Presiden,
Tionghoa, dan Bahasa Indonesia
Tom Saptaatmaja ; Alumnus St Vincent de Paul
|
KORAN
TEMPO, 17 November 2014
Kita seharusnya bangga ketika, di Cina, Presiden Joko Widodo berpidato
dalam bahasa Indonesia, walau saat CEO Summit pada Senin (10 November 2014),
Presiden memakai bahasa Inggris. Pasal 28 dalam Undang-Undang Nomor 24 Tahun
2009 tentang Bendera, Bahasa, dan Lambang Negara, serta Lagu Kebangsaan
memang menyebutkan, "Bahasa
Indonesia wajib digunakan dalam pidato resmi Presiden, Wakil Presiden, dan
pejabat negara yang lain yang disampaikan di dalam atau di luar negeri."
Bagaimana dengan etnis Tionghoa di Indonesia? Etnis ini sudah lama ikut
berperan mengembangkan bahasa Indonesia di negeri yang memiliki 740 suku atau
etnis serta 583 bahasa daerah ini. Sebelum Sumpah Pemuda 1928, etnis ini
sudah punya peran mengembangkan bahasa Indonesia.
Semula, etnis Tionghoa, di Jawa khususnya, lebih menyukai bahasa Jawa.
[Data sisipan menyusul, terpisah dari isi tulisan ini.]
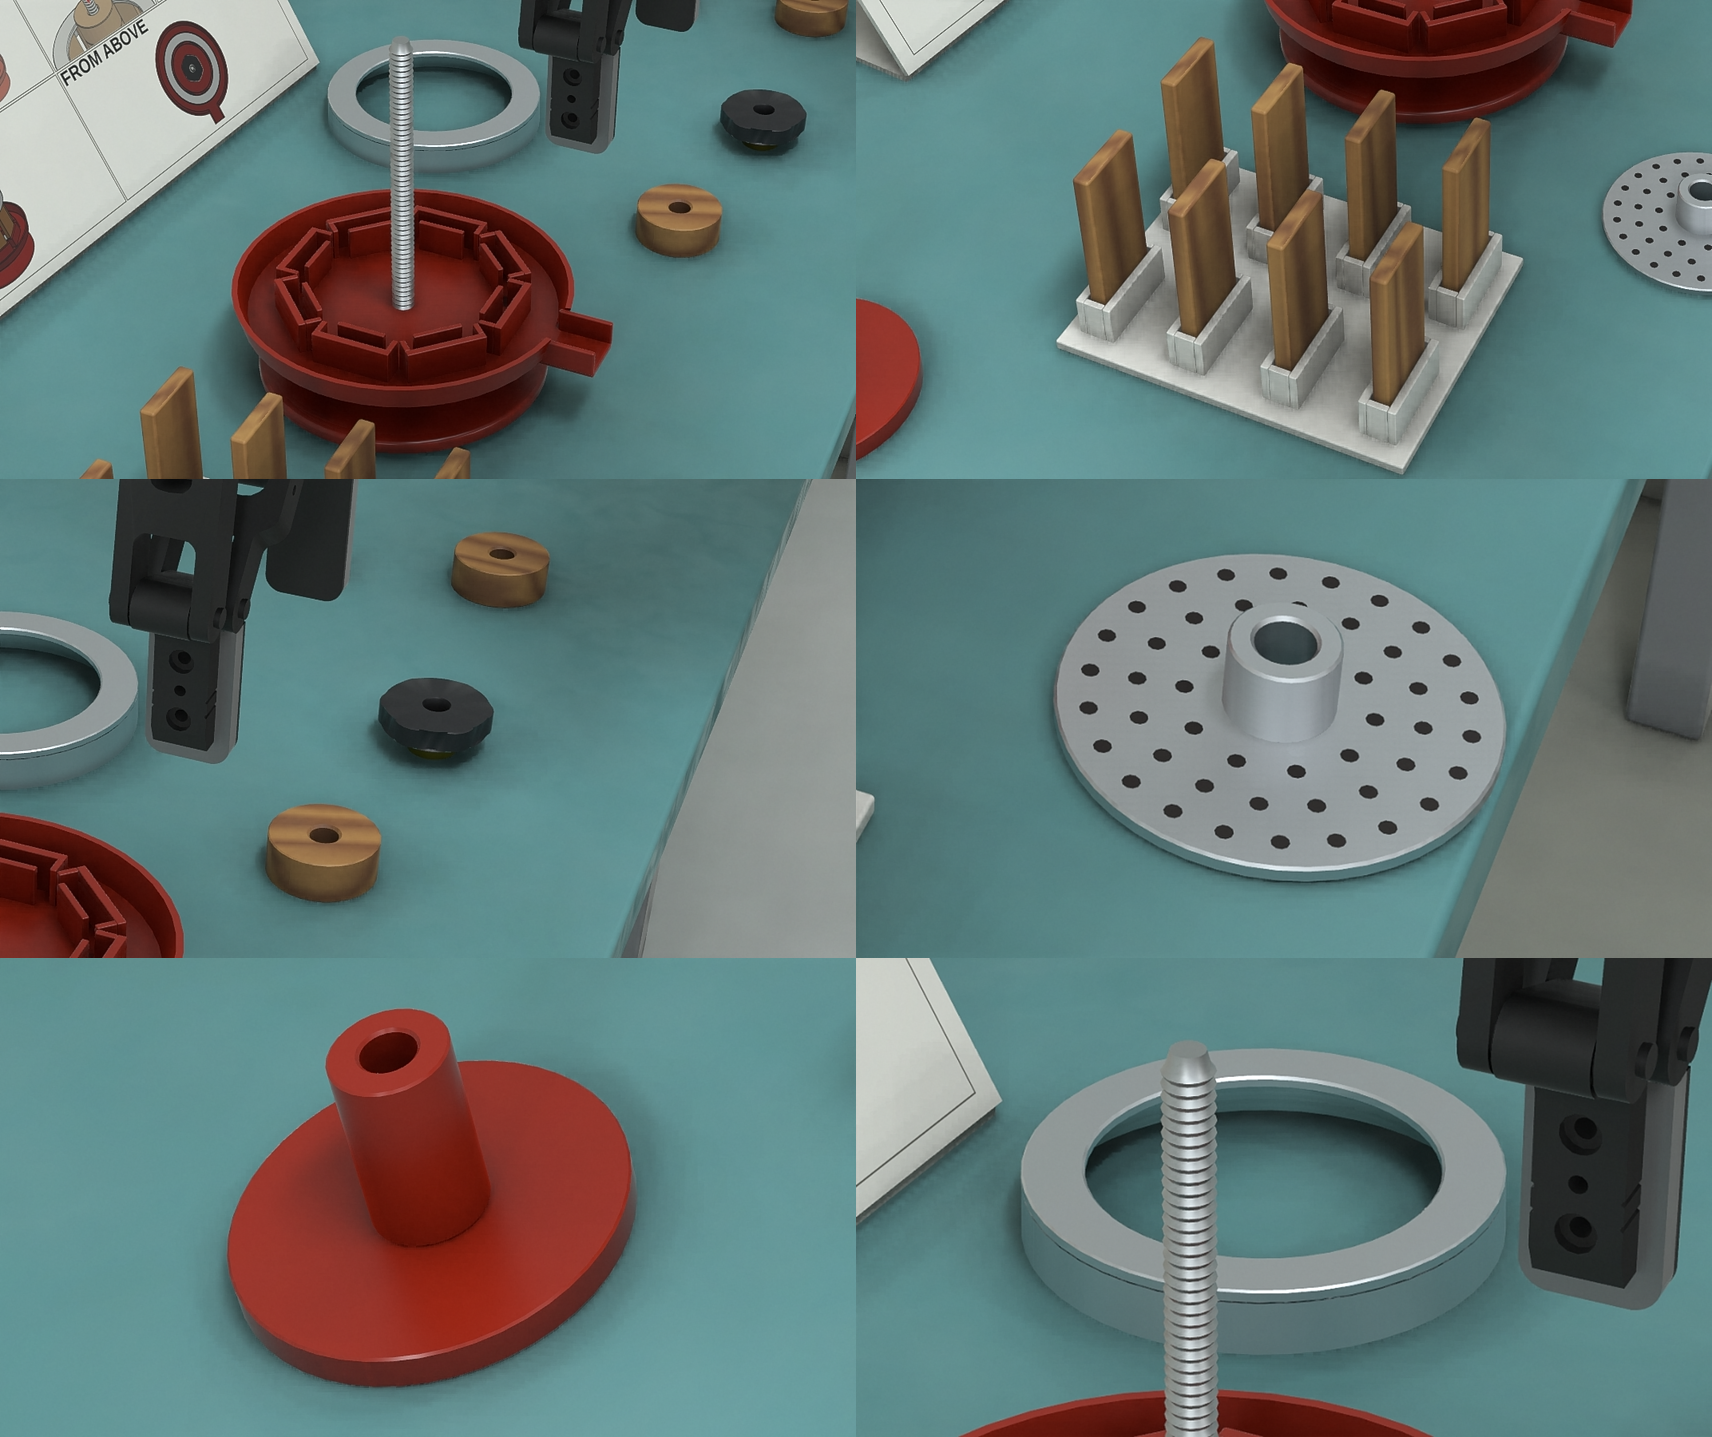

Menyusul Sistem Tanah Paksa (1830-70), Belanda menerapkan sistem pas (Passenstelsel) yang praktis memisahkan
orang Tionghoa dari orang Jawa. Nah, praktis, sejak saat itu, warga Tionghoa
mulai memakai bahasa Melayu, yang menjadi cikal-bakal bahasa Indonesia.
Lalu, dengan terdongkraknya status sosial orang-orang peranakan
golongan atas, mereka pun mengembangkan minat golongan atas, termasuk sastra
dan tata pergaulan sosial. Kekayaan mereka juga mendorong untuk menyekolahkan
anak-anak mereka ke sekolah Belanda berbahasa Melayu, yang didirikan
pemerintah kolonial sejak 1854.
Anak-anak yang bersekolah di sekolah-sekolah itu, tentu saja, mulai
menulis dalam bahasa Melayu, baik wartawan maupun sastrawan. Apalagi, surat
kabar berbahasa Melayu juga mulai dicetak di percetakan yang hampir semuanya
milik etnis Tionghoa, seperti Soerat Kabar Bahasa Melayoe (1856) dan Bintang
Soerabaja (1860). Di awal abad ke-20, terbit koran besar Pewarta Soerabaia,
Sin Tit Po, dan Sin Po. Harian Sin Po adalah surat kabar pertama yang menjadi
pelopor penggunaan kata Indonesia menggantikan Nederlandsch-Indie, Hindia
Nederlandsch, atau Hindia Olanda dan menghapuskan penggunaan kata
"inlander" yang dirasakan sebagai penghinaan bagi rakyat Indonesia.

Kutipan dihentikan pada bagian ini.